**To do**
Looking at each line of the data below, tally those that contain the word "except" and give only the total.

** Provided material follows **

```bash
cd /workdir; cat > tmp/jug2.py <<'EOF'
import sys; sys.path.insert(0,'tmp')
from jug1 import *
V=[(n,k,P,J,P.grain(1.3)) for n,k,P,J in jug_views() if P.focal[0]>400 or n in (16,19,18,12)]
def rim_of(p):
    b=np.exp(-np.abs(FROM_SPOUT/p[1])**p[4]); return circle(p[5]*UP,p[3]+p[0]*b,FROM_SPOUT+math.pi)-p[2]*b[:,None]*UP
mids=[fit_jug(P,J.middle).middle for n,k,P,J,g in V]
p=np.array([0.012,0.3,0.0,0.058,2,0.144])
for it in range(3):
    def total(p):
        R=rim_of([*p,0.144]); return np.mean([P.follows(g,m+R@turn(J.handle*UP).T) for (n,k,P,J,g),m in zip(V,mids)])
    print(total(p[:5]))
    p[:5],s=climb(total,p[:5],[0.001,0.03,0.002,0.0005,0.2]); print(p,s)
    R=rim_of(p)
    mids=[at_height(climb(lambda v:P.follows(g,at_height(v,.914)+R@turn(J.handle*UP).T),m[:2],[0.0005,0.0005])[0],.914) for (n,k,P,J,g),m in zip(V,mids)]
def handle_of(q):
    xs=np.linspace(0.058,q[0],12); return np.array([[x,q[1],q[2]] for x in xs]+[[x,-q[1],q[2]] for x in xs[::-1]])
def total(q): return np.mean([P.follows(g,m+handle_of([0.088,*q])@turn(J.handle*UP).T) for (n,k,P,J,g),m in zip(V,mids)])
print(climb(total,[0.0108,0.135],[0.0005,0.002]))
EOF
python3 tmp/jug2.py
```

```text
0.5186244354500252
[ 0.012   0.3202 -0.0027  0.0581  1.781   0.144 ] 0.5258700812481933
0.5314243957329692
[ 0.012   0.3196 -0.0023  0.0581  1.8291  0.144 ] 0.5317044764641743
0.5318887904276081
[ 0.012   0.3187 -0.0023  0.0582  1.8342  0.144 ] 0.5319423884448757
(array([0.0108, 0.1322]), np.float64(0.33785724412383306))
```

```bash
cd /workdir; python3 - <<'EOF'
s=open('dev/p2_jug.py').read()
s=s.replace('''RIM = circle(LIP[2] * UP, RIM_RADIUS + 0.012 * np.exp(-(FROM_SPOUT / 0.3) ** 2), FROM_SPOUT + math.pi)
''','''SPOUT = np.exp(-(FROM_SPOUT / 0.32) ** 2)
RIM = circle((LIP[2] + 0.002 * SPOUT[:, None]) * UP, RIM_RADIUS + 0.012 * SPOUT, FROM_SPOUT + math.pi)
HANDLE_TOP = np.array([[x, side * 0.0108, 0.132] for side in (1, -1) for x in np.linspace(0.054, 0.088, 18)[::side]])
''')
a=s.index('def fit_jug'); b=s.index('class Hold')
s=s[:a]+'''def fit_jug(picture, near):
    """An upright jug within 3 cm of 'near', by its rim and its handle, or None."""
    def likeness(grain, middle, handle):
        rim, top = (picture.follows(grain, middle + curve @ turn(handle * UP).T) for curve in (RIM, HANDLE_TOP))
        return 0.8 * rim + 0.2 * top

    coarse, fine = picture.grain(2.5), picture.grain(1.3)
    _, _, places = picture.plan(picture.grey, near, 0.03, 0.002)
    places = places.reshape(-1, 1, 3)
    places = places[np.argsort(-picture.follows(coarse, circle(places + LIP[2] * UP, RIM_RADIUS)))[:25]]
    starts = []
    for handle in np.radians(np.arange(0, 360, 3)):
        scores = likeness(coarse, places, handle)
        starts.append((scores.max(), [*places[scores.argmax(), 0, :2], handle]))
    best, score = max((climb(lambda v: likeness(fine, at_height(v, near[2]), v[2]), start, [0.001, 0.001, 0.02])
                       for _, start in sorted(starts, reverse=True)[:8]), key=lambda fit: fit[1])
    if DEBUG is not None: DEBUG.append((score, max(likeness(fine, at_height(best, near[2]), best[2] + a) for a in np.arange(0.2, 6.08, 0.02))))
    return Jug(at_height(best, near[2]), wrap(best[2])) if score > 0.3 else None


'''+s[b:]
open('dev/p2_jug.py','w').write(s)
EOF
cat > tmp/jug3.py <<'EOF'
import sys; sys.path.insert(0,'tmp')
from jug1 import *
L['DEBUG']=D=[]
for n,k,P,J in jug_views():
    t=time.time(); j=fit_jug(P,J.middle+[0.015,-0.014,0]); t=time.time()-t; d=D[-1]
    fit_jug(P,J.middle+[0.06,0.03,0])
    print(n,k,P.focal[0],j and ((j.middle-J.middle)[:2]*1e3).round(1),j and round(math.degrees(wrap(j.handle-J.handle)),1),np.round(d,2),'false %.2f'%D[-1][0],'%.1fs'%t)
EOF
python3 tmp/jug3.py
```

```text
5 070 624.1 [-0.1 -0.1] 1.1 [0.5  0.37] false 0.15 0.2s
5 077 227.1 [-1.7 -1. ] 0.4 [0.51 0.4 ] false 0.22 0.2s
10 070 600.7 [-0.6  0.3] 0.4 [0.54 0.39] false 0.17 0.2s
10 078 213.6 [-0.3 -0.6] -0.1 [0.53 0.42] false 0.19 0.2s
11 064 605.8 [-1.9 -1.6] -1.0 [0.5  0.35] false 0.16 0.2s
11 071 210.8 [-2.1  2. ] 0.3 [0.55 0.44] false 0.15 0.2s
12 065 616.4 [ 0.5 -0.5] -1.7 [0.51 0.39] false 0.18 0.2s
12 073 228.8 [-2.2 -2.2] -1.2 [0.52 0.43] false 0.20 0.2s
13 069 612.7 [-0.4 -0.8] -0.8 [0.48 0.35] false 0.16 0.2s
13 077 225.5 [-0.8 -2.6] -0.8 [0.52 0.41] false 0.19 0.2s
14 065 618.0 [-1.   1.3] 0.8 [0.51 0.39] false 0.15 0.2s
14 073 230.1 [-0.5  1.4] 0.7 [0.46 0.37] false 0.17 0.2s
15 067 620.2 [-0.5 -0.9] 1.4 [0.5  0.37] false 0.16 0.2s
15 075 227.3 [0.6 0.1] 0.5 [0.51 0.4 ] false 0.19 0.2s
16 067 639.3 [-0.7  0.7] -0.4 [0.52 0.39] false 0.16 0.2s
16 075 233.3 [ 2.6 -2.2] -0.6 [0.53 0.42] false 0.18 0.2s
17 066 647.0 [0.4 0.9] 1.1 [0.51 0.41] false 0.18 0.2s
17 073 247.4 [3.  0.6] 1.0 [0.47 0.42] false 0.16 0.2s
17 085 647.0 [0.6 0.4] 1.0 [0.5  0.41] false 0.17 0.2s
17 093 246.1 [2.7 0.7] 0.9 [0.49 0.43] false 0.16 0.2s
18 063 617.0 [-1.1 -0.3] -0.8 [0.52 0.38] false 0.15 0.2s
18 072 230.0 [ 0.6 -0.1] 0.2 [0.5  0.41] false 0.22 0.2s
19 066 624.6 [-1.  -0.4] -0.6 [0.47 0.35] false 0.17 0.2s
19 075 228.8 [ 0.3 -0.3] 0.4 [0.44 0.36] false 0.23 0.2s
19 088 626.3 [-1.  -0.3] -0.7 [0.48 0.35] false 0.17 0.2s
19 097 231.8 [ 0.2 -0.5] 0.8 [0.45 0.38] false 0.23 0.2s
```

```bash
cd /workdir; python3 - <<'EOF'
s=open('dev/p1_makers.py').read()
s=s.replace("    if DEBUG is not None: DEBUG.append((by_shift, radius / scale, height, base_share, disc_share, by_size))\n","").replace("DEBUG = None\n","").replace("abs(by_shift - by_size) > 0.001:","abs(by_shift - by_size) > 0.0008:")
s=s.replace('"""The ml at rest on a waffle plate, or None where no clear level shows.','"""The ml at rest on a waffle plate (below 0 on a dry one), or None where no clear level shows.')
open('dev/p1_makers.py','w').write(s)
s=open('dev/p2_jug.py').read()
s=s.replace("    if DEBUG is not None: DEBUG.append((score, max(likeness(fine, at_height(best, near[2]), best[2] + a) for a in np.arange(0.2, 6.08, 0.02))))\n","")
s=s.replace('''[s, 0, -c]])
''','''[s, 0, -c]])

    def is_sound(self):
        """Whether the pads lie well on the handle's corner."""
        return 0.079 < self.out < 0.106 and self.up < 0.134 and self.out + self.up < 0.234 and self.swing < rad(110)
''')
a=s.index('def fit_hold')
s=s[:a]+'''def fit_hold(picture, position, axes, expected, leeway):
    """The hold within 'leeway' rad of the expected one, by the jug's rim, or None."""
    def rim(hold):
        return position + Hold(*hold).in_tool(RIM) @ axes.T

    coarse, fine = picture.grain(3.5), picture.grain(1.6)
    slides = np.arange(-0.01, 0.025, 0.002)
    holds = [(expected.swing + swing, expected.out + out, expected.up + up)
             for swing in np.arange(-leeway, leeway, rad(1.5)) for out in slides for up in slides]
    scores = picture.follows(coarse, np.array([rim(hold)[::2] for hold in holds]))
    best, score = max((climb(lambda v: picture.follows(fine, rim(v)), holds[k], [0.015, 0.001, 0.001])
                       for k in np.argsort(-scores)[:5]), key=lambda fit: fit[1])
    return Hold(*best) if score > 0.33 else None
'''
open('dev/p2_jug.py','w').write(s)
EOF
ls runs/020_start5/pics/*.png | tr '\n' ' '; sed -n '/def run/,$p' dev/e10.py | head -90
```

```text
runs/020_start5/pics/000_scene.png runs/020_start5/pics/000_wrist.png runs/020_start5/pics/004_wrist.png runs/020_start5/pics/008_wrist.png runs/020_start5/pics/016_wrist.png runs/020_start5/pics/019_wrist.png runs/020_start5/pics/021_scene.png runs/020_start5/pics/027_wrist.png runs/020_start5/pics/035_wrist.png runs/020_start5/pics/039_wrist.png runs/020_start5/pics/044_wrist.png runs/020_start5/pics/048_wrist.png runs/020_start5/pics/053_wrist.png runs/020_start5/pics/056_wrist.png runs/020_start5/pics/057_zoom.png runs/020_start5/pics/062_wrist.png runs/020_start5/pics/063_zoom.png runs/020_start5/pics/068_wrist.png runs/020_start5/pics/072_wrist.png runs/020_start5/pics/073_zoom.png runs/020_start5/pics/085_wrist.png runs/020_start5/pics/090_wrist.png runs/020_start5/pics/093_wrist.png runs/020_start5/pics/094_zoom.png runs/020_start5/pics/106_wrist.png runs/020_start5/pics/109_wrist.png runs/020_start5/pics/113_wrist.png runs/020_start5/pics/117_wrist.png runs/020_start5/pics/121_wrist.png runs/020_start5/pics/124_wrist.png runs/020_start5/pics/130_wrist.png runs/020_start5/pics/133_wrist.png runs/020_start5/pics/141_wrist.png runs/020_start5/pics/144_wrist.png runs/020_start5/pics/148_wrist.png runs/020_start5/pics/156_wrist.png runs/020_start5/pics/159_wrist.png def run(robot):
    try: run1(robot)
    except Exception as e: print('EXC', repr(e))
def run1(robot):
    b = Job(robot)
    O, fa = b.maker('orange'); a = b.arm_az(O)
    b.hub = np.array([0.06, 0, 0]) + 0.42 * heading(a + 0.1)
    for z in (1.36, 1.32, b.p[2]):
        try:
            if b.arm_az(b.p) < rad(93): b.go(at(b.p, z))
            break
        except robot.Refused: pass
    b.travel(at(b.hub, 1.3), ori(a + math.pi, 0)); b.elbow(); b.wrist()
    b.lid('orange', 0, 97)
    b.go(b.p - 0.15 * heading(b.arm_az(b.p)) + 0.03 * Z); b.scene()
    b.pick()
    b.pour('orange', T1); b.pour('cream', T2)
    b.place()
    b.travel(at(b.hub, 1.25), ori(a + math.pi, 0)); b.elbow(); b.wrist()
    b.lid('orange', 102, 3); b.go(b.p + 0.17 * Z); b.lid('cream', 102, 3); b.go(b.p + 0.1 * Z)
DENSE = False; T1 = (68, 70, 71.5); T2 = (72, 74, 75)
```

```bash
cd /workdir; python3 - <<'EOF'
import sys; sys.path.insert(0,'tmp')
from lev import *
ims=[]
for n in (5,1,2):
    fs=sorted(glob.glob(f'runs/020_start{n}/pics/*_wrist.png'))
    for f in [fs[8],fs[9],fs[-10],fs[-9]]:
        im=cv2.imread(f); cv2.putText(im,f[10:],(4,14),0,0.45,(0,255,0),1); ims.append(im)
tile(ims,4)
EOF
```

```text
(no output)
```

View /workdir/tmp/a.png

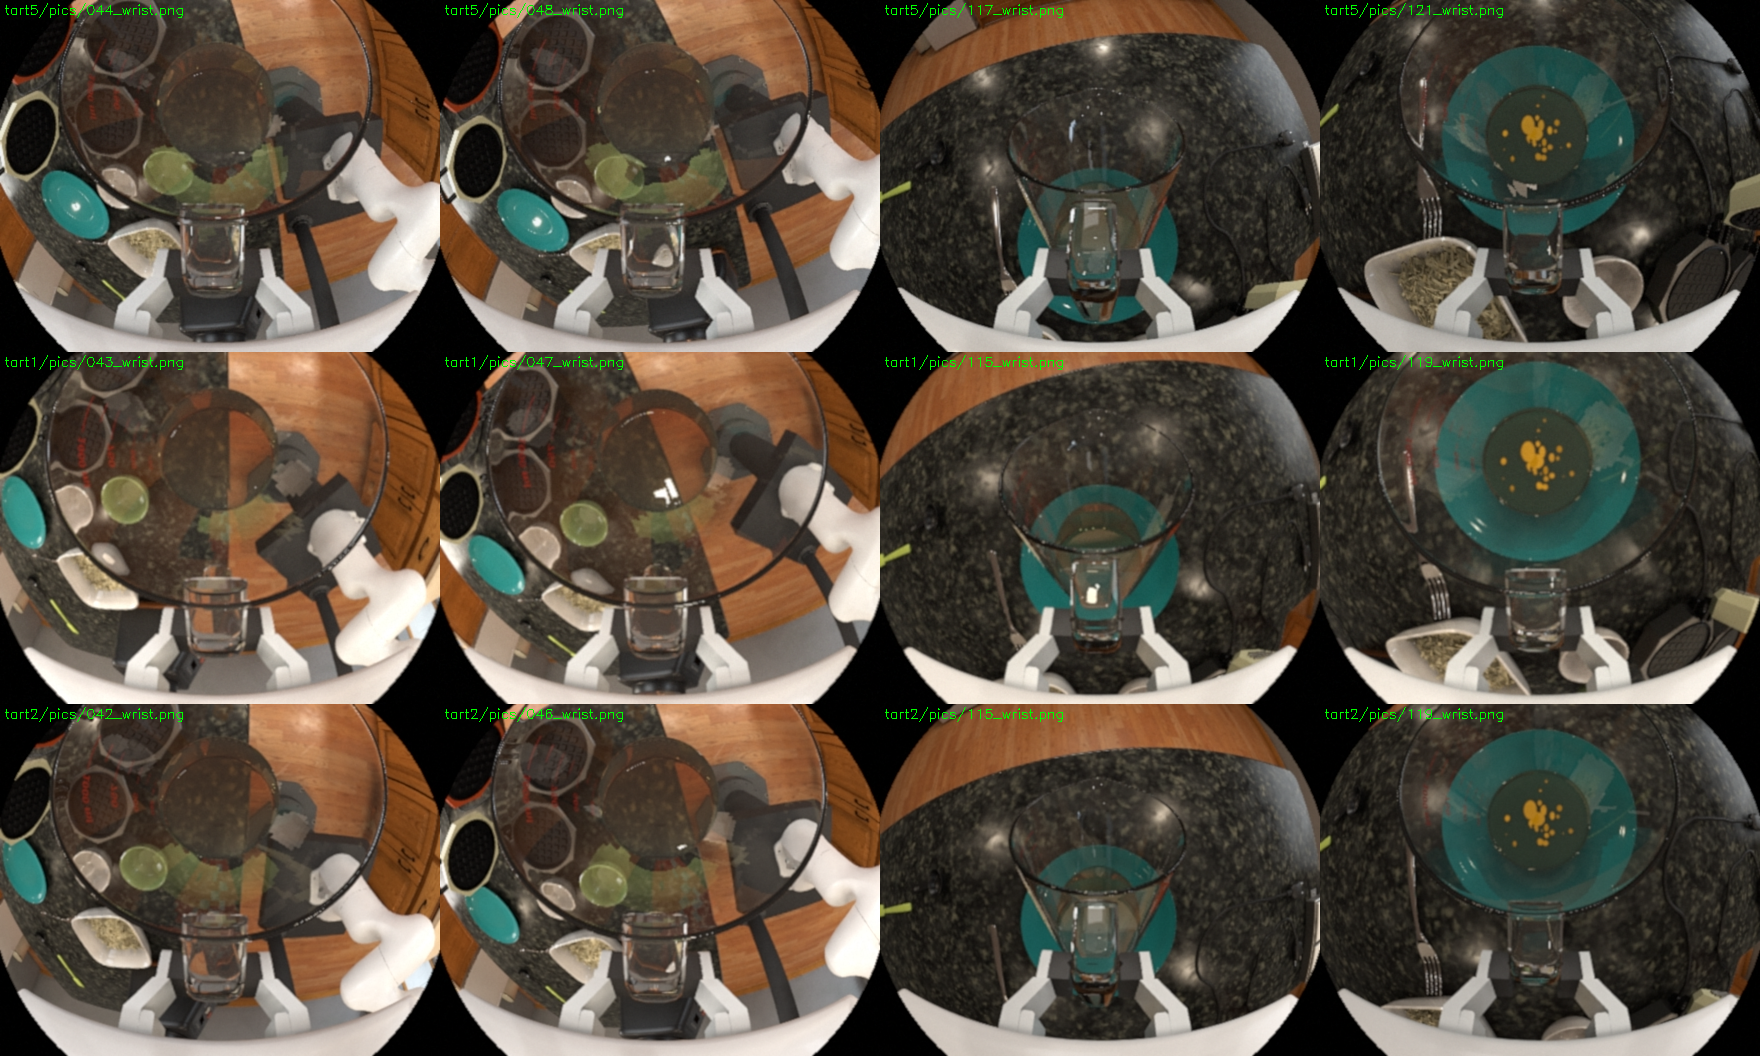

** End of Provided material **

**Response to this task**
2